190
votes

I'm using express + node.js and I have a req object, the request in the browser is /account but when I log req.path I get '/' --- not '/account'.

  //auth required or redirect
  app.use('/account', function(req, res, next) {
    console.log(req.path);
    if ( !req.session.user ) {
      res.redirect('/login?ref='+req.path);
    } else {
      next();
    }
  });

req.path is / when it should be /account ??

8
TypeError: Cannot read property 'path' of undefined - chovy
req.route.path is correct and documented here. Which version of express are you using? - zemirco
I'm having the same issue. req.route is undefined. Im using express 3.4.4. What can cause route to be undefined? - davidpfahler
@vinayr req.route.path still gives me /create instead of /quizzes/create, which is the whole URL - Sandip Subedi
This is intended behavior. And you should embrace it. Your handler should not care about the full path, but only about the 'local' part of the path. That's the part after the path it was mounted on. This makes the handler function more easy to reuse in other contexts. - Stijn de Witt

8 Answers

285
votes

After having a bit of a play myself, you should use:

console.log(req.originalUrl)

69
votes

In some cases you should use:

req.path

This gives you the path, instead of the complete requested URL. For example, if you are only interested in which page the user requested and not all kinds of parameters the url:

/myurl.htm?allkinds&ofparameters=true

req.path will give you:

/myurl.html
54
votes

To supplement, here is an example expanded from the documentation, which nicely wraps all you need to know about accessing the paths/URLs in all cases with express:

app.use('/admin', function (req, res, next) { // GET 'http://www.example.com/admin/new?a=b'
  console.dir(req.originalUrl) // '/admin/new?a=b' (WARNING: beware query string)
  console.dir(req.baseUrl) // '/admin'
  console.dir(req.path) // '/new'
  console.dir(req.baseUrl + req.path) // '/admin/new' (full path without query string)
  next()
})

Based on: https://expressjs.com/en/api.html#req.originalUrl

Conclusion: As c1moore's answer states, use:

var fullPath = req.baseUrl + req.path;
12
votes

It should be:

req.url

express 3.1.x

10
votes
//auth required or redirect
app.use('/account', function(req, res, next) {
  console.log(req.path);
  if ( !req.session.user ) {
    res.redirect('/login?ref='+req.path);
  } else {
    next();
  }
});

req.path is / when it should be /account ??
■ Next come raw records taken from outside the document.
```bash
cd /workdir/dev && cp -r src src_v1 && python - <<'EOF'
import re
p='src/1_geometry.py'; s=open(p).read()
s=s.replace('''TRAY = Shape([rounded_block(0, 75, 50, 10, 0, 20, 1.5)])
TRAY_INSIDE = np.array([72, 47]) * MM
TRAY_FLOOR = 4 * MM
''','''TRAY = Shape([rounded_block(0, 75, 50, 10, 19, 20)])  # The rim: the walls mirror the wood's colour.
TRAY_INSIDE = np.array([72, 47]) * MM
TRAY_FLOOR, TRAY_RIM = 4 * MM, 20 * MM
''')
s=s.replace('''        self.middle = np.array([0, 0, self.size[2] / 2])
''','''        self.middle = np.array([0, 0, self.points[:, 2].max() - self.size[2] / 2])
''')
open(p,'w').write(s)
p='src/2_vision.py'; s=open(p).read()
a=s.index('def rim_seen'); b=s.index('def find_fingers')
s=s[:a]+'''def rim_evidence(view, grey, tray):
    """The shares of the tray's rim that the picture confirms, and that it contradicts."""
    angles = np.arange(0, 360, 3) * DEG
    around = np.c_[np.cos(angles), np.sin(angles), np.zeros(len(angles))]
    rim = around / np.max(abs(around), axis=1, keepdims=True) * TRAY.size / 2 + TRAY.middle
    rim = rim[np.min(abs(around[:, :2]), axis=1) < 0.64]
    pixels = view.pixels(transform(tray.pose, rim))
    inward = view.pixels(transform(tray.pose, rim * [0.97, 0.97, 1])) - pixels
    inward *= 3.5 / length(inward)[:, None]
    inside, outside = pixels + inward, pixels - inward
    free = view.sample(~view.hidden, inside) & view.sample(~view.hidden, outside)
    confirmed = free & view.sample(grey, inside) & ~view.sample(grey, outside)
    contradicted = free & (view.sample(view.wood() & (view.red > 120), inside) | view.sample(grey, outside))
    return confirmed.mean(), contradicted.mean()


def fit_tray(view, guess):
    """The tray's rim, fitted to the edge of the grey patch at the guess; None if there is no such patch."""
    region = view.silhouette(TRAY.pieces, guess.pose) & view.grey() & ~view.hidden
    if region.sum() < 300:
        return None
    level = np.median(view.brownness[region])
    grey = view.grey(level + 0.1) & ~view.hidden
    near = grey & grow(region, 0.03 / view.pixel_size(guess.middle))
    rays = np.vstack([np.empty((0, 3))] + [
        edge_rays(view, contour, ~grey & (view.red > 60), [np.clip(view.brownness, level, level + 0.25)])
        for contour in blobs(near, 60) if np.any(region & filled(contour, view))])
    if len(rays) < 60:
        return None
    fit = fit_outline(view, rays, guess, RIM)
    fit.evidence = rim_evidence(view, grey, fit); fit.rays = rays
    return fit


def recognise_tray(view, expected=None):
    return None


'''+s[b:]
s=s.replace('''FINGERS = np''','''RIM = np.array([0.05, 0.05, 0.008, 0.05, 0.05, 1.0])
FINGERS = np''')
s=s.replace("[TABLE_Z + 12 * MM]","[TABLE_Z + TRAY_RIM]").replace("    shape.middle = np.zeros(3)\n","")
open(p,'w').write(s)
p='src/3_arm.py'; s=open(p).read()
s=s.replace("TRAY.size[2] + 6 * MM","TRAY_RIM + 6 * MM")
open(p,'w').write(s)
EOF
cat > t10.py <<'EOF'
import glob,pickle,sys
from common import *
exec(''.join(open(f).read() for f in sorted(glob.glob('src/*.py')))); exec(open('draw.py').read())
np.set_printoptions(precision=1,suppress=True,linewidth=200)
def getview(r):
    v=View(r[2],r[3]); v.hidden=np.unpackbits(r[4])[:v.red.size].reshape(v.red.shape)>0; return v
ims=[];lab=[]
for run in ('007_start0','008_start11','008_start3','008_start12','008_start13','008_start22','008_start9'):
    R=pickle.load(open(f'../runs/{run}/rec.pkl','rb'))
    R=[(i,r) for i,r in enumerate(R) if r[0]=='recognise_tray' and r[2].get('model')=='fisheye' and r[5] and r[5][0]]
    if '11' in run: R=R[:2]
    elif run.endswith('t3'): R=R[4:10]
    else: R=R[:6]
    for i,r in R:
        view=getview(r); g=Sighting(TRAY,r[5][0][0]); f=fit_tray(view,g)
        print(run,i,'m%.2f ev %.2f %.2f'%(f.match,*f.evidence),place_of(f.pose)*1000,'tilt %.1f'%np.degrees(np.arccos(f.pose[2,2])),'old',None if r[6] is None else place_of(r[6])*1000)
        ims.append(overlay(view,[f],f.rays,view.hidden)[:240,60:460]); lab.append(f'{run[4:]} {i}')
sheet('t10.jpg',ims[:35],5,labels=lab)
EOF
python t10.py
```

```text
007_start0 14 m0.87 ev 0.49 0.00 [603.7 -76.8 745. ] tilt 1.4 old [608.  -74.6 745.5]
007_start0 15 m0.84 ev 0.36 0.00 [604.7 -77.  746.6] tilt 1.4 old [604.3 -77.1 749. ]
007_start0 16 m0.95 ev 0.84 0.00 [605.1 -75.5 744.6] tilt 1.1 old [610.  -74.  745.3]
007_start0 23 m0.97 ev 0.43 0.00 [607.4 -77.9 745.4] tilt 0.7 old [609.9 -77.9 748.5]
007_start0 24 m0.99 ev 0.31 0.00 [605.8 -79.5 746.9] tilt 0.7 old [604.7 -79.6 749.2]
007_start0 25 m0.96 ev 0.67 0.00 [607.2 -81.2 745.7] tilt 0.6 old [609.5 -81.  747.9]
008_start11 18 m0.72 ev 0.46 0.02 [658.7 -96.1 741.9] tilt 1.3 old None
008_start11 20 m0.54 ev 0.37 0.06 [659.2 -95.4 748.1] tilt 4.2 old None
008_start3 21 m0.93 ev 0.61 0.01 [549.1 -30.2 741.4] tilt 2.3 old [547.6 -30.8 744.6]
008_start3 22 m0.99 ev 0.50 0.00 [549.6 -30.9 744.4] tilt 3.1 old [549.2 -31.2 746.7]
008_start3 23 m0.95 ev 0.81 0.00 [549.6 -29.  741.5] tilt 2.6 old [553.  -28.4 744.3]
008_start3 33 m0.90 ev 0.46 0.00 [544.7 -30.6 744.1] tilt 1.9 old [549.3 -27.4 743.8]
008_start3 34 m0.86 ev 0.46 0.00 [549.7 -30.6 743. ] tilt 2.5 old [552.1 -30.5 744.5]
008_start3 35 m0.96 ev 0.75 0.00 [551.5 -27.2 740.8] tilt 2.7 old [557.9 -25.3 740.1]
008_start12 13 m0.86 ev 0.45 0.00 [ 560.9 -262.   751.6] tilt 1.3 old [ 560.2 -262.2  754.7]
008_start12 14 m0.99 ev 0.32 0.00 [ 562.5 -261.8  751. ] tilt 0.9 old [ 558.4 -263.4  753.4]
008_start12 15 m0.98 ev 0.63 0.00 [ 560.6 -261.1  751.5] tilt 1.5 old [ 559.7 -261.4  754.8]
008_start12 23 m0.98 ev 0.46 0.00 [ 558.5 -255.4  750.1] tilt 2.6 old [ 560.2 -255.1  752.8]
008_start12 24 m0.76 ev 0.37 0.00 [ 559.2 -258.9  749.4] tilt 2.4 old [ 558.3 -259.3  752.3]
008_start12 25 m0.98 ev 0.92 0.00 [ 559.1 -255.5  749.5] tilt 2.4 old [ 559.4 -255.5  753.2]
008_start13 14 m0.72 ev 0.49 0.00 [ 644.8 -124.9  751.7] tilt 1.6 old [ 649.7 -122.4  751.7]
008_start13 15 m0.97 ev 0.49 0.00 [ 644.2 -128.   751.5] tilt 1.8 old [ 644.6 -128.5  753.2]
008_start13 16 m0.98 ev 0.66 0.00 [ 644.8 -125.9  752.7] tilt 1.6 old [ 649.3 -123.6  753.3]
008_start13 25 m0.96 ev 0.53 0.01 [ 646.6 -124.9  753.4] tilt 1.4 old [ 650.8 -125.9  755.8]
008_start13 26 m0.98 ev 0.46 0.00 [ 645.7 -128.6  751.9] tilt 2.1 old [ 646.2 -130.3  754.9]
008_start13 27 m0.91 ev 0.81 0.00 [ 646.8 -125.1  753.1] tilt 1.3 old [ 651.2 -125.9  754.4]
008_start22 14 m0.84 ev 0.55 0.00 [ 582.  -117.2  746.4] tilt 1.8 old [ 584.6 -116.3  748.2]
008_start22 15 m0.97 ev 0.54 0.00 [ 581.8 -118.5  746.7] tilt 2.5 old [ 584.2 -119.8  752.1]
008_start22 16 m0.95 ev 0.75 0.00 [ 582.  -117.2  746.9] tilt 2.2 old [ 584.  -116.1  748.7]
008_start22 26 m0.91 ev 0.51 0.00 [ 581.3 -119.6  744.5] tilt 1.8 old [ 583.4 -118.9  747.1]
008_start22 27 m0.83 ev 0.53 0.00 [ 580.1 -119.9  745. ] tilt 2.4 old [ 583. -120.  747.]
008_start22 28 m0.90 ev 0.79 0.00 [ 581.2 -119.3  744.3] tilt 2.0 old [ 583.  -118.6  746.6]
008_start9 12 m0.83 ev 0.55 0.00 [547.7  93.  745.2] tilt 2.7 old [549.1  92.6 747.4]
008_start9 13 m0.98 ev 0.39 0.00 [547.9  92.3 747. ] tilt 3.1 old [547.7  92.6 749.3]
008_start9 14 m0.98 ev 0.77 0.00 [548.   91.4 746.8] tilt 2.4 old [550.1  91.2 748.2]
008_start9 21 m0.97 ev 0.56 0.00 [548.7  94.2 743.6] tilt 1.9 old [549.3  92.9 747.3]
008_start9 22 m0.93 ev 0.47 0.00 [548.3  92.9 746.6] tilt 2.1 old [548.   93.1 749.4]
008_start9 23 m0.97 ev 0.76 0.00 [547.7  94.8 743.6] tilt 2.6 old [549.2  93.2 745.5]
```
The reason for this is that Express subtracts the path your handler function is mounted on, which is '/account' in this case.

Why do they do this?

Because it makes it easier to reuse the handler function. You can make a handler function that does different things for req.path === '/' and req.path === '/goodbye' for example:

function sendGreeting(req, res, next) {
  res.send(req.path == '/goodbye' ? 'Farewell!' : 'Hello there!')
}

Then you can mount it to multiple endpoints:

app.use('/world', sendGreeting)
app.use('/aliens', sendGreeting)

Giving:

/world           ==>  Hello there!
/world/goodbye   ==>  Farewell!
/aliens          ==>  Hello there!
/aliens/goodbye  ==>  Farewell!
10
votes

If you want to really get only "path" without querystring, you can use url library to parse and get only path part of url.

var url = require('url');

//auth required or redirect
app.use('/account', function(req, res, next) {
    var path = url.parse(req.url).pathname;
    if ( !req.session.user ) {
      res.redirect('/login?ref='+path);
    } else {
      next();
    }
});
9
votes

For version 4.x you can now use the req.baseUrl in addition to req.path to get the full path. For example, the OP would now do something like:

//auth required or redirect
app.use('/account', function(req, res, next) {
  console.log(req.baseUrl + req.path);  // => /account

  if(!req.session.user) {
    res.redirect('/login?ref=' + encodeURIComponent(req.baseUrl + req.path));  // => /login?ref=%2Faccount
  } else {
    next();
  }
});
5
votes

req.route.path is working for me

var pool = require('../db');

module.exports.get_plants = function(req, res) {
    // to run a query we can acquire a client from the pool,
    // run a query on the client, and then return the client to the pool
    pool.connect(function(err, client, done) {
        if (err) {
            return console.error('error fetching client from pool', err);
        }
        client.query('SELECT * FROM plants', function(err, result) {
            //call `done()` to release the client back to the pool
            done();
            if (err) {
                return console.error('error running query', err);
            }
            console.log('A call to route: %s', req.route.path + '\nRequest type: ' + req.method.toLowerCase());
            res.json(result);
        });
    });
};

after executing I see the following in the console and I get perfect result in my browser.